Но Рахманов молчал.

Он молчал и страдальчески смотрел на меня, и я почувствовал, что говорю что-то бестактное. И красноречие мое увяло. Потом, оставшись со мной наедине, Рахманов сказал:

– При нем нельзя говорить о смерти. Он заставляет себя о ней не думать, и это не легко ему дается.

После нашего свидания в Комарове Шварц прожил еще около восьми лет. Время от времени я наезжал в Ленинград, – всегда по делам, всегда только на день или на два, – и всякий раз самым приятным в этих моих приездах была возможность провести два-три часа с Женей Шварцем. И дружба, и вражда складываются в первую половину человеческой жизни, а во вторую половину только продолжаются, проявляя, однако, удивительную стойкость. Так было и в нашей дружбе с Шварцем, – она уже не менялась. После любой разлуки мы могли начать любой разговор без всякой подготовки и понимали друг друга с четверти слова. У него вообще было замечательное умение понимать – свойство очень умного и сердечного человека. <...>

Как-то во время одного из моих приездов, Шварц прочел мне свои воспоминания о Борисе Житкове. Он очень волновался, читая, и я видел, как дорого ему его прошлое, как дороги ему те люди, с которыми он когда-то встречался. А так как его прошлое было в большой мере и моим прошлым, я, слушая его, тоже не мог не волноваться. Я порой даже возмущался, – мне все казалось, что он ко многим людям относится слишком мягко и снисходительно. Когда он кончил, я заспорил с ним, доказывая, что такой-то был ханжа и ловчило, а такой-то – просто подлец. Он не возражал мне, а промолчал, увел разговор в сторону, – как поступал обычно, когда бывал несогласен. И мне вдруг пришло в голову, что он добрее меня, и потому прав.

В последние годы он был уже очень болен. <...>

Я навестил его незадолго до смерти. Он лежал; когда я вошел, он присел на постели. Мне пришлось сделать над собой большое усилие, чтобы не показать ему, как меня поразил его вид. Мой приход, кажется, обрадовал его, оживил, и он много говорил слабым, как бы потухшим голосом. Ему запретили курить, и его это мучило. Всю жизнь курил он дешевые маленькие папиросы, которые во время войны называли «гвоздиками»; он привык к ним в молодости, когда был беден, и остался им верен до конца. Несмотря на протесты Екатерины Ивановны, он все-таки выкурил при мне папироску.

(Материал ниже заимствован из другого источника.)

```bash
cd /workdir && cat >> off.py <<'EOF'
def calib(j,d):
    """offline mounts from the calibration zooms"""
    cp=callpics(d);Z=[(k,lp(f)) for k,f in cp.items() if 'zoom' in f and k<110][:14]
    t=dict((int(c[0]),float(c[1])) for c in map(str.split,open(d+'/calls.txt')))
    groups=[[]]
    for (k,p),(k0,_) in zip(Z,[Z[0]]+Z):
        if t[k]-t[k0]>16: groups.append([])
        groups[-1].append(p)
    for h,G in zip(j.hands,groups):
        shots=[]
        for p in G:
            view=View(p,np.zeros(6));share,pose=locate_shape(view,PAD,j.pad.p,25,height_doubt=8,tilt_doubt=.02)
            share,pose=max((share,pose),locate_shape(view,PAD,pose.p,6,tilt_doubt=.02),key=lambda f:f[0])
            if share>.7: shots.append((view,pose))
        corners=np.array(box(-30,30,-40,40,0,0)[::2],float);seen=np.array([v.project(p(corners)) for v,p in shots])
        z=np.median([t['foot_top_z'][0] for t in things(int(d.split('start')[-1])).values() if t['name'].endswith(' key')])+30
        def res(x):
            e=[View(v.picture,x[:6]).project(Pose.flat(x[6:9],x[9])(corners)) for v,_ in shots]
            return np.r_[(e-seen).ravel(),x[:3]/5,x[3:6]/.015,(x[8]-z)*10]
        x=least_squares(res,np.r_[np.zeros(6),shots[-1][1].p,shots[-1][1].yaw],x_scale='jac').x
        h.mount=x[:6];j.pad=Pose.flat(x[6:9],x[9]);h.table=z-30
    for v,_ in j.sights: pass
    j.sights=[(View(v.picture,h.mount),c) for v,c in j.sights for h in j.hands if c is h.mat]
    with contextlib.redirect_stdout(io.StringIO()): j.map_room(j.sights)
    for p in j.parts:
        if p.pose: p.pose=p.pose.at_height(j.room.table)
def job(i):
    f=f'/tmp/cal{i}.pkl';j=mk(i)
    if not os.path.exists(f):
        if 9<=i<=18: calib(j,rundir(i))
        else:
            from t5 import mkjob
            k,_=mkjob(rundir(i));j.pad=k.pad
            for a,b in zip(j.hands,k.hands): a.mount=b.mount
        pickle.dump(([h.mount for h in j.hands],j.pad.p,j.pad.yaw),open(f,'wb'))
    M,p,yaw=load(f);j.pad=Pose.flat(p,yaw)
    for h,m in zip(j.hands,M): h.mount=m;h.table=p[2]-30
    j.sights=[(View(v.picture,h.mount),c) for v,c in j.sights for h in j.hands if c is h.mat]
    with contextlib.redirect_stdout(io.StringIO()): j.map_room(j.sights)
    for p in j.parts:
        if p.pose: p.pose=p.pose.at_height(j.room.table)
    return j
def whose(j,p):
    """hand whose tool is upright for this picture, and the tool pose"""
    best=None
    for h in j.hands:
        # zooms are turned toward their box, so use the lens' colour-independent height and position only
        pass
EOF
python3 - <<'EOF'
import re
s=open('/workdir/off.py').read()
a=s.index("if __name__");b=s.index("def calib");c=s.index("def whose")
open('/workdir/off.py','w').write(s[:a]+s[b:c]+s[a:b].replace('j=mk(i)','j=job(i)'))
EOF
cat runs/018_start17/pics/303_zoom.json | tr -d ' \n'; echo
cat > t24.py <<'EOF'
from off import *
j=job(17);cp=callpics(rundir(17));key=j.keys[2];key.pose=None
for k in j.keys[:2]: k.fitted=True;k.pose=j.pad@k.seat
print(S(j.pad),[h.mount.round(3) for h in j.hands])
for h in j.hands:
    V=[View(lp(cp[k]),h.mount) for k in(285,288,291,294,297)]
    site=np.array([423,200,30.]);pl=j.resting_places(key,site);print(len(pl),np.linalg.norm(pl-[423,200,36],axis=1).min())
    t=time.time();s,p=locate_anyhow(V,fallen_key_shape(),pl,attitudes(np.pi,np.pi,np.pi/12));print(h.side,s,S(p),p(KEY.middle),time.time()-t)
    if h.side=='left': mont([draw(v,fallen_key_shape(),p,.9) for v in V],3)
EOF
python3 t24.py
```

Рассказывал он мне о своей новой пьесе, которую писал в постели, – «Повесть о молодых супругах». Глаза его блестели, говорил он о Театре Комедии, о Николае Павловиче Акимове, об актерах, но смотрел на меня тем беспощадным, просящим и прощающим взором, которым смотрит умирающий на живого.

Живым я его больше не видел. Чем дальше уходит его смерть в прошлое, тем яснее я вижу, какая мне выпала в жизни удача – близко знать этого человека с высокой и воинственной душой.

Ощущение чуда

* * *

Меня Господь благословил идти,
Брести велел, не думая о цели.
Он петь меня благословил в пути,
Чтоб спутники мои повеселели.
Иду, бреду, но не гляжу вокруг,
Чтоб не нарушить божье повеленье,
Чтоб не завыть по-волчьи вместо пенья,
Чтоб сердца стук не замер в страхе вдруг.
Я человек. А даже соловей,
Зажмурившись, поет в глуши своей.

{1946 – 1947}

Евгений Шварц

Из письма Е.Л. Шварца

«…При бесконечных разговорах о влиянии, которые так любят литературоведы, кроме многих других вещей, они не учитывают одного обстоятельства. Я полушутя изложил его в стихах следующим образом:

На душе моей темно,
Братцы, что ж это такое?
Я писать люблю одно,
А читать люблю другое!

И в самом деле. Я люблю Чехова. Мало сказать люблю – я не верю, что люди, которые его не любят, настоящие люди. Когда при мне восхищаются Чеховым, я испытываю такое удовольствие, будто речь идет о близком, лично мне близком человеке. И в этой любви не последнюю роль играет сознание, что писать так, как Чехов, его манерой, для меня немыслимо. Его дар органичен, естественно, только ему. А у меня он вызывает ощущение чуда. Как он мог так писать?